2015年6月22日月曜日

それでも、次の駅へ向かう

ボクは暗い気持ちになっていた。

お得意先だったバーの営業開始時間に行っても人がいない。しばらく経っても誰も来ない。それが2回続いたので、ネットで調べてみた。そうしたら何と、そのバーテンダーさんは3ヶ月前に亡くなっていたのだ。ボクにとっては初めての訪問で、これからよろしくお願いします、と挨拶をするはずだった。会ったことのない人だが、自分が愛するビールを扱ってくれていた、大切な人だ。若かったのだと思うけれど、脳溢血で急だったらしい。オーナーさんは別にいらっしゃるみたいで、お店はしばらく休業ということらしい。

それは3ヶ月前のことだ。ボクがこの仕事に戻ってくるより前のことだ。それでも、やはり重い気持ちになる。

自分ももう50手前だから、そういうことはいつも隣り合わせだと思っている。だから、残された人生を意味のあるものにするために、こういうことも生きる原動力にする気持ちの切り替え方を身につけてきた。


次の得意先へ足を向ける。

電車に乗り、久しぶりに降り立つ駅。

iPhoneのgoogle Mapをにらみながら路地に入る。

見つけた。ここも初めての得意先。


ミートソース専門店の素晴らしく美味しそうなパスタ。和牛スネ肉のミートソース。


愛するビールとともにあっという間に完食。


美味しいものを前にすると、やはり幸せな気分になる。

生命を食して、幸せな気分になっている。


さて、明日もちゃんと生きようじゃないか。


2015年6月16日火曜日

スタウトに始まりスタウトに終わる

食事をいただきながら飲むお酒は、軽いものから入るというのが、一般的なんだろうと思う。ビールならピルスナーとか、ワインならスパークリングなんかが、食欲を増進させるかもしれない。

しかし、最初の一杯から食事と合わせるのであれば、おいしさを洗い流すようなものではなく、おいしさにおいしさを重ね合わせていく、という飲みものが良いと思う。


一般的にはね、スタウトビールを最初に持ってくるなんて、と思うでしょうが、こういう状況で、フレッシュなスタウトビールというものを飲んでみればわかってもらえる。

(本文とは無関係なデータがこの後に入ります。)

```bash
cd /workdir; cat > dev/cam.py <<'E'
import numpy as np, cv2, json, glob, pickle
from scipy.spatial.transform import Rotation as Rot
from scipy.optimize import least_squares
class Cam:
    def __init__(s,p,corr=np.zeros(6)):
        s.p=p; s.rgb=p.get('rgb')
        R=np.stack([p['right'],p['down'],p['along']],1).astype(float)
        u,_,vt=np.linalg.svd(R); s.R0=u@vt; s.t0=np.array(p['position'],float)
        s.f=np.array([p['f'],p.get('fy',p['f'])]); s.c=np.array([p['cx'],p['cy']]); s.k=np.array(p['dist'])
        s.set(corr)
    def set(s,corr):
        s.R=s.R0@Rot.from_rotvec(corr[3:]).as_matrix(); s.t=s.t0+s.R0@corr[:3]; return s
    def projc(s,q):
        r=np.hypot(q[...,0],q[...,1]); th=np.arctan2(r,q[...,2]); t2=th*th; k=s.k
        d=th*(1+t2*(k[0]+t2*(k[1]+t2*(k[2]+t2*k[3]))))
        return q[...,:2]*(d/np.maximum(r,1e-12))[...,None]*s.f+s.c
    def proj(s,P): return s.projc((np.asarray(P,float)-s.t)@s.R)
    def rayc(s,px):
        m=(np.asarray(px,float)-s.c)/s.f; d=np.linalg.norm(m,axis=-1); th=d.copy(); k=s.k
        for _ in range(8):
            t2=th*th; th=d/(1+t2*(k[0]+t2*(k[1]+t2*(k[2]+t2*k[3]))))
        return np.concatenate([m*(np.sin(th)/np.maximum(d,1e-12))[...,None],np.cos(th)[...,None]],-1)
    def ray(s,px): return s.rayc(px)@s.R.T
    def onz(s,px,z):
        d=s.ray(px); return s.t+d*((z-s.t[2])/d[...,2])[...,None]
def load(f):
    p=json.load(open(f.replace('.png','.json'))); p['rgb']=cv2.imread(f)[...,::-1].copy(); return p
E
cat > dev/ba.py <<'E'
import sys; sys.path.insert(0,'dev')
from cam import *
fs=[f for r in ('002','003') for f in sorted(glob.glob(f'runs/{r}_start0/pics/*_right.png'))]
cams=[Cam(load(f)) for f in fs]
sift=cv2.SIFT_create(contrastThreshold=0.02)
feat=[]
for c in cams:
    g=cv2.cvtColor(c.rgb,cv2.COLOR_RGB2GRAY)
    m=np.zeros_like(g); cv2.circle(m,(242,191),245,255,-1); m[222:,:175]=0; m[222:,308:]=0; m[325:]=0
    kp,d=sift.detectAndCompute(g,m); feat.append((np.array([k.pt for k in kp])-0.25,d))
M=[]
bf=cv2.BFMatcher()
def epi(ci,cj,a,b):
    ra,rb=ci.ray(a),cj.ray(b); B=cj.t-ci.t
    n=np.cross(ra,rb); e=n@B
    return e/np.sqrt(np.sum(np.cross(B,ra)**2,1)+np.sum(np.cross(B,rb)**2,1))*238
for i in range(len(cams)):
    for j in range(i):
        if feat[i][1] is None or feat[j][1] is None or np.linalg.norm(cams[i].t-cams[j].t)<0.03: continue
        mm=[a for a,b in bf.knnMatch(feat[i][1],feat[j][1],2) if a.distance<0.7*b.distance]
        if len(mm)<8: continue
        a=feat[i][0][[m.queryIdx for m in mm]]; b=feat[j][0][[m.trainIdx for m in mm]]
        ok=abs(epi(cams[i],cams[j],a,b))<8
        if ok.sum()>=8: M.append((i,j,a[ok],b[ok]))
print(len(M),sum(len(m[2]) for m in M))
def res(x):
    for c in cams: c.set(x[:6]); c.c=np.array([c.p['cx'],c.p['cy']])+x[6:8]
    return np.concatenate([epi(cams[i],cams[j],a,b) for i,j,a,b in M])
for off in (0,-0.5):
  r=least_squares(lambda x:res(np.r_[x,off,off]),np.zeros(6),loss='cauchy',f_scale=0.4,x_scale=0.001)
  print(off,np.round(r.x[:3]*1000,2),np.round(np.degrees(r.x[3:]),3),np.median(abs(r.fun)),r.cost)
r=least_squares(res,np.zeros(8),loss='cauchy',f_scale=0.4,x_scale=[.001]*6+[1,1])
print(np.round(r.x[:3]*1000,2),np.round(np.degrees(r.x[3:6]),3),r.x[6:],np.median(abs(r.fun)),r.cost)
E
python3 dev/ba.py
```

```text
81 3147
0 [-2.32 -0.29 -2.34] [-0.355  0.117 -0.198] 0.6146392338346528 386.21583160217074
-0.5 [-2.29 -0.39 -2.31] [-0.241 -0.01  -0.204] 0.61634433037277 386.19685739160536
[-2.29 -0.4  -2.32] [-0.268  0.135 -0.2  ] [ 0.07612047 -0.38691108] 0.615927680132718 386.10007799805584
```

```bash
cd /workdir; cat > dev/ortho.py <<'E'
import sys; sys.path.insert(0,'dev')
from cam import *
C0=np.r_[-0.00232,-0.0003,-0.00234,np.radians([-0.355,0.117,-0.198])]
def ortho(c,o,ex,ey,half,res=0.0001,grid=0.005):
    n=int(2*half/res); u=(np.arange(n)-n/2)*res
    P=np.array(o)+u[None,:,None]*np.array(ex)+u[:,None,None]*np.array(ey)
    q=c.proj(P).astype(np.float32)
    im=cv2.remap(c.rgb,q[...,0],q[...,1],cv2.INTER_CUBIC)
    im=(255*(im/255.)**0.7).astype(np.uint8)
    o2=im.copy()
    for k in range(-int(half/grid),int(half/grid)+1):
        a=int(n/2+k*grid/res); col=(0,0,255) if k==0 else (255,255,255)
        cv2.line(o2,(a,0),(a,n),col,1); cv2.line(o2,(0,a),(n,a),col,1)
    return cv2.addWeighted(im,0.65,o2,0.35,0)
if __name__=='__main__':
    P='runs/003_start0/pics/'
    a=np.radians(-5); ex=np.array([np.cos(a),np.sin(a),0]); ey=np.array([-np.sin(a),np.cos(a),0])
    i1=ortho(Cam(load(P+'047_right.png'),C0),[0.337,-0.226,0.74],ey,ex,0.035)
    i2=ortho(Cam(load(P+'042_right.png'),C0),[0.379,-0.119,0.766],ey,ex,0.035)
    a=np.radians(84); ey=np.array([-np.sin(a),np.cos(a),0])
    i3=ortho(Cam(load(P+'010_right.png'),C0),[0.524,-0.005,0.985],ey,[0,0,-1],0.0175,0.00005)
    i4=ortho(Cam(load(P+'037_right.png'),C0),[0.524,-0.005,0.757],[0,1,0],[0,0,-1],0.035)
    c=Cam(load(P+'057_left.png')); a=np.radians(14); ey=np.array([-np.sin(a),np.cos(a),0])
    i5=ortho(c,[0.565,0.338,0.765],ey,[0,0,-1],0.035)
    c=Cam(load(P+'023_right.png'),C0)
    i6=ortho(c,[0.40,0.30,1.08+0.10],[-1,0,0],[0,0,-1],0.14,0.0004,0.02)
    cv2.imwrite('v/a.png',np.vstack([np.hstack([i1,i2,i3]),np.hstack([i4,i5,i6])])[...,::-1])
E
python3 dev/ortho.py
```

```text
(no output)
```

こんな感じの料理にも、特に魚介類には素晴らしく合う。比べてみると、ピルスナーなどの下面発酵ビールは魚介類と合わせると硫黄っぽい香りが気になるかもしれない。


もちろん、ワインもいただきます。(写真には出ないけど。)


こんな料理にも、スタウトビールを合わせたくなるのは、知っているから。


嘘だと思うなら、銀座のLINK DININGへ行ってみてください。(ワインも飲んでね。)



普通は、これで十分満足なのだけれども、銀座のここまで来たら、寄るよね、煙事

とんでもなくうまい豚肉を使ったブタ玉子丼には燻製醤油を使ったソースがかかっている。


そして、それに合わせるのが、またスタウトビール。

ガージェリー・スタウト。


 スタウトの懐は本当に深いのである。

2015年6月9日火曜日

ブランドを背負って、雨の中を行く

数日前に、とある外国から来日中の方と渋谷のカフェで待ち合わせたのだけど、桜ヶ丘の上の方のちょっとわかりにくい場所だったからか、1時間以上待ちぼうけ。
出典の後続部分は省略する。